Он зыркнул на даму, и та безвольно протянула написанный корявым Павлушиным почерком листок. Сущ быстро пробежал его глазами, хмыкнул, хотел было порвать, но потом передумал, сложил вдвое и засунул в портфель.
– Пойду Мягонькую шантажировать, – засмеялся он. – А то знаю я вашу паралингвистическую братию, счас же налетят все эти Жолковские, Хомские, Успенские, Вежбицкие да Бенедиктовы и начнут по вражьим голосам верещать: увольнение по политическим мотивам, гонение на науку в СССР, репрессии против честных ученых, лысенковщина, ждановщина, марризм. А мы что, будем про ее фляжку всем рассказывать? Или про его апелляции? Нет уж, дудки, пусть письмо в газету Чаку напишет, что ушла по собственной воле и хочет на старости лет науке себя посвятить. А если откажется, мы ей тогда, крестничек, твое заявление под нос сунем и пригрозим дать ему ход. Так-то вот. А ты говоришь, Раечка, он нам не нужен. Очень даже нужен. И чтоб всё осталось между нами. Ты меня понял? – небрежно глянул на Дионисия Сущ. – А в финской группе вы, товарищ деканка, местечко найдите, пожалуйста.

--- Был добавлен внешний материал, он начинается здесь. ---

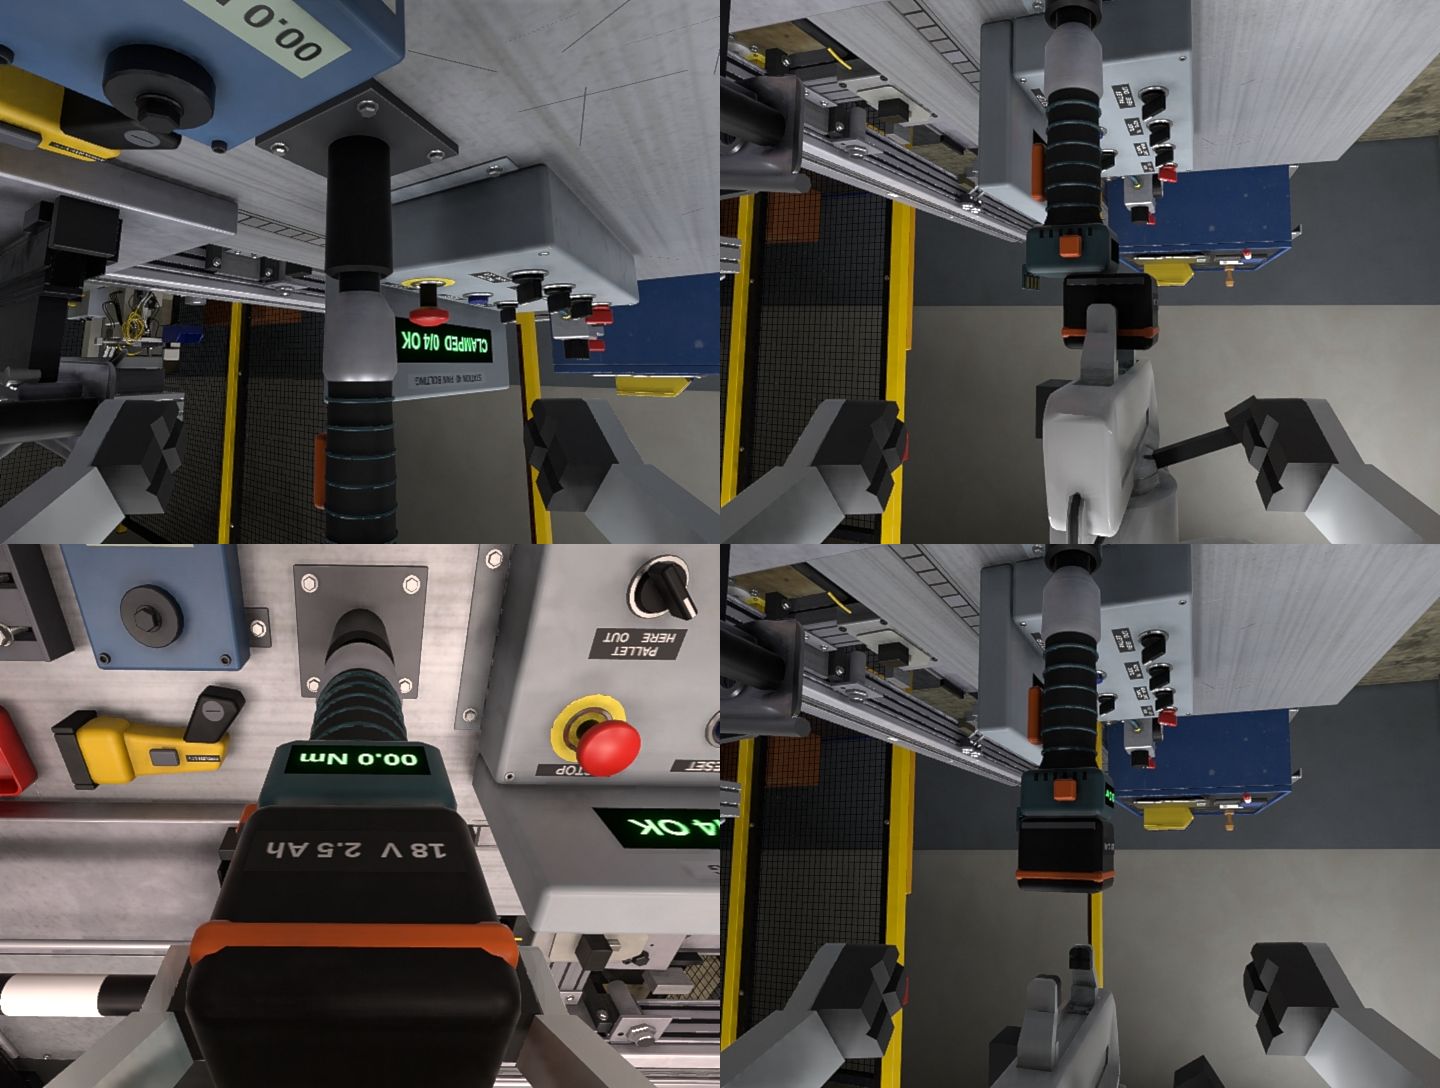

Или дайте мне прямо сейчас списочек, я подскажу, кого оттуда можно убрать безболезненно. А теперь – на лекцию оба, живо!
Спецпропаганда
Лекция была так себе. Не то что предыдущая. То ли предмет скучный, то ли лектор подкачал. Зато записывали за ним так, как будто в школе контрольный диктант писали и голову боялись поднять. Мертвая стояла тишина в аудитории, только дым «Партагаса» клубился над кафедрой и глаза одноногого, как прожектор пограничного катера, выискивающий в волнах нарушителя, шарили по рядам. И кого он там искал: бездельника, ленивца, инакомыслящего, несогласного, ренегата, оппортуниста или ревизиониста, – а всё равно Павлику не по себе делалось. И он тоже записывал, хоть и не понимал, что пишет, но если бы сидел с поднятой головой, то срезал бы его профессор партийным взором и не поглядел бы ни на какую степень родства.
«Вот кто шаман настоящий, – думал мальчик, скрипя пером и сердцем на галерке. – Эх, опасный человек мой лелька, лучше бы мне от него подальше держаться».
– Дальше еще хуже будет, когда диамат начнется, – шепнул Дионисий.